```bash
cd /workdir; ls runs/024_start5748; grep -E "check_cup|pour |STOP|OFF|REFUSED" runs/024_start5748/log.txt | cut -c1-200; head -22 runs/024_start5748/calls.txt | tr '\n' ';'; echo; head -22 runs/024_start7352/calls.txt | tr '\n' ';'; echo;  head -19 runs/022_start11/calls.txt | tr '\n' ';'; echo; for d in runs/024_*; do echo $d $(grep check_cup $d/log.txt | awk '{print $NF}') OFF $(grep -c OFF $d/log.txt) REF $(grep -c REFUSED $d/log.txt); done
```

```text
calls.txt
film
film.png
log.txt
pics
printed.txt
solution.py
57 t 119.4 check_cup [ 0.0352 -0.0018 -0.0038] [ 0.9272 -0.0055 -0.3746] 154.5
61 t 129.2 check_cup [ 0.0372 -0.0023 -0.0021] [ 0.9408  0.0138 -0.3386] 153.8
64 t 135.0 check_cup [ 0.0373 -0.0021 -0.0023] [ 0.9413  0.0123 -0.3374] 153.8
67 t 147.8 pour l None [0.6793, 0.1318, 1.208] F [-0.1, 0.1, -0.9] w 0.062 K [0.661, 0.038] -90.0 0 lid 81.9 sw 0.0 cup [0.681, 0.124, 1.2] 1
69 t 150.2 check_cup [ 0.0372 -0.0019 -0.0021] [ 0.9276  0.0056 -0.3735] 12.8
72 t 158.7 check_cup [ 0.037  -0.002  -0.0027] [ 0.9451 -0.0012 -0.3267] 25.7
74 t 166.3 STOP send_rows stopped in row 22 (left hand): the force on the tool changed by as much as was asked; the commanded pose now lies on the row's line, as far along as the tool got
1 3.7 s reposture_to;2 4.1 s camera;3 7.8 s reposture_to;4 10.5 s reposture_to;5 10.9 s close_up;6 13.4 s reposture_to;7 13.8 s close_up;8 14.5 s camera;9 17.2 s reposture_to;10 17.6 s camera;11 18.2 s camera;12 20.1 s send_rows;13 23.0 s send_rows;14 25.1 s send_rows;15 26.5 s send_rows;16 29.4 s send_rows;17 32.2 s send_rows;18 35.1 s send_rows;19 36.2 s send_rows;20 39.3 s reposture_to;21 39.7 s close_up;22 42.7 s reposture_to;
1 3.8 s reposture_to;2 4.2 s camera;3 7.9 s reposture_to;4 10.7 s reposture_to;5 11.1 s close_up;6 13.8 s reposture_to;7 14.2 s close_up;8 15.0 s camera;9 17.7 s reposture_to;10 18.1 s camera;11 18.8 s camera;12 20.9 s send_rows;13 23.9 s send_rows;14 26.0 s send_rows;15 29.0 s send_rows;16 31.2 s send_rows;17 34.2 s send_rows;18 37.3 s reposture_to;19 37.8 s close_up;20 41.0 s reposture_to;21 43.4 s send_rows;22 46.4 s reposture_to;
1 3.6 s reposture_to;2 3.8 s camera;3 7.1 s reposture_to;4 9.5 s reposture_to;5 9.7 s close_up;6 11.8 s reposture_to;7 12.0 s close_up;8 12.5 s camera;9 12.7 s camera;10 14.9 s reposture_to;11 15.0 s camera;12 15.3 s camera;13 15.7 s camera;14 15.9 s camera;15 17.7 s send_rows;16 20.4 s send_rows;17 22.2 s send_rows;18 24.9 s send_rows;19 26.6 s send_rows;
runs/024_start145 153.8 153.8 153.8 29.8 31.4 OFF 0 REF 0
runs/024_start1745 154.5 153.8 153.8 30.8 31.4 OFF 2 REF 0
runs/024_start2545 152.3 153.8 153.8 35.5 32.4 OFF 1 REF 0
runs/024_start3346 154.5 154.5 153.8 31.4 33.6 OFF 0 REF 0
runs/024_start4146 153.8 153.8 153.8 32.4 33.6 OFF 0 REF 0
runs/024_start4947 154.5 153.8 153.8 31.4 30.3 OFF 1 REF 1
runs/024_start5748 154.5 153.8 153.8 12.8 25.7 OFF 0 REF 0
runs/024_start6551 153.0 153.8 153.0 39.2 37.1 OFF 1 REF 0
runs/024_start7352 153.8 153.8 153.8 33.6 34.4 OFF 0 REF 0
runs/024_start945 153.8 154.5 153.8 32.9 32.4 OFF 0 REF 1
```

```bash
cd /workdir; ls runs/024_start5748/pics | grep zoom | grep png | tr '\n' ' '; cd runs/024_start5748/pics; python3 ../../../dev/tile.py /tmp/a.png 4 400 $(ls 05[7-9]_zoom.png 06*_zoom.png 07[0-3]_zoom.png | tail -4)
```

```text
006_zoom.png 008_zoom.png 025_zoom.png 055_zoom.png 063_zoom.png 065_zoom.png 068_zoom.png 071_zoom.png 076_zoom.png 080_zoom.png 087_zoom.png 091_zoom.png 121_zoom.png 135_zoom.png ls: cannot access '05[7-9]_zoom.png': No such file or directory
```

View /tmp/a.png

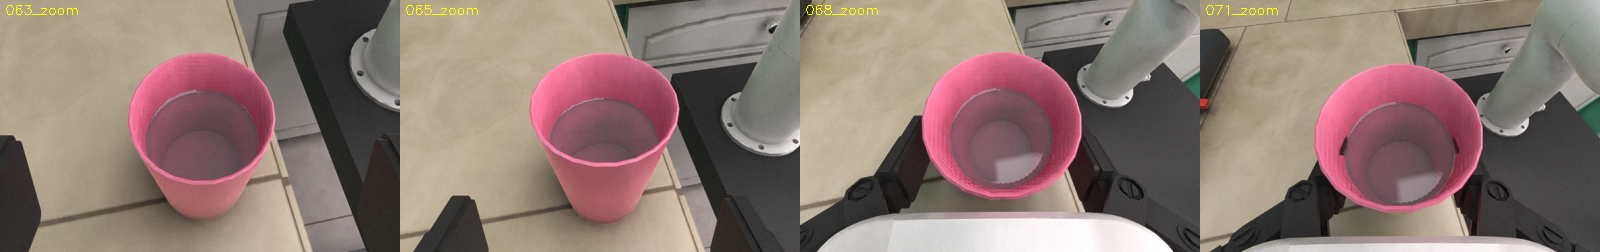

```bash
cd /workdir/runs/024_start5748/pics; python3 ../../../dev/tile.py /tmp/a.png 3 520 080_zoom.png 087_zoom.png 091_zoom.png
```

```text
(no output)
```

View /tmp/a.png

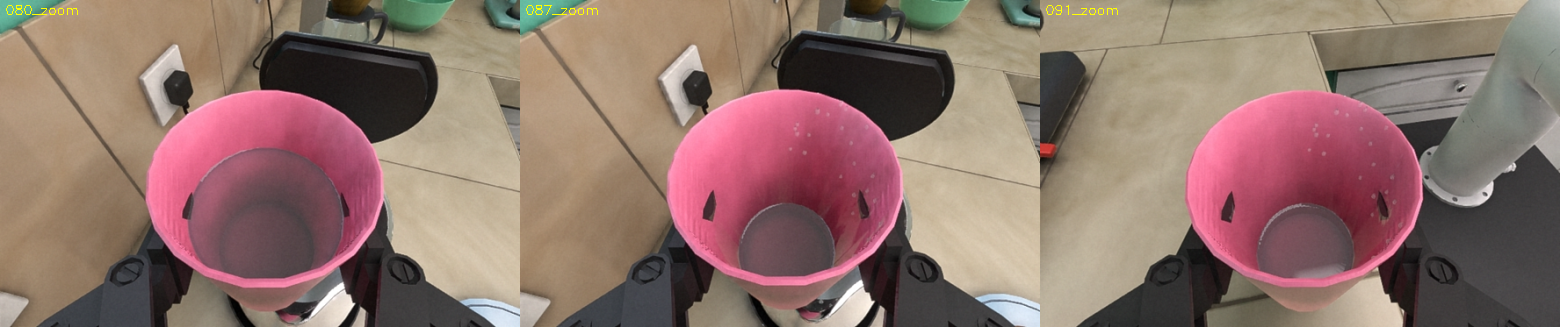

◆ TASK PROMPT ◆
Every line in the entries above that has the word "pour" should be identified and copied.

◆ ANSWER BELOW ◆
cd /workdir; ls runs/024_start5748; grep -E "check_cup|pour |STOP|OFF|REFUSED" runs/024_start5748/log.txt | cut -c1-200; head -22 runs/024_start5748/calls.txt | tr '\n' ';'; echo; head -22 runs/024_start7352/calls.txt | tr '\n' ';'; echo;  head -19 runs/022_start11/calls.txt | tr '\n' ';'; echo; for d in runs/024_*; do echo $d $(grep check_cup $d/log.txt | awk '{print $NF}') OFF $(grep -c OFF $d/log.txt) REF $(grep -c REFUSED $d/log.txt); done
67 t 147.8 pour l None [0.6793, 0.1318, 1.208] F [-0.1, 0.1, -0.9] w 0.062 K [0.661, 0.038] -90.0 0 lid 81.9 sw 0.0 cup [0.681, 0.124, 1.2] 1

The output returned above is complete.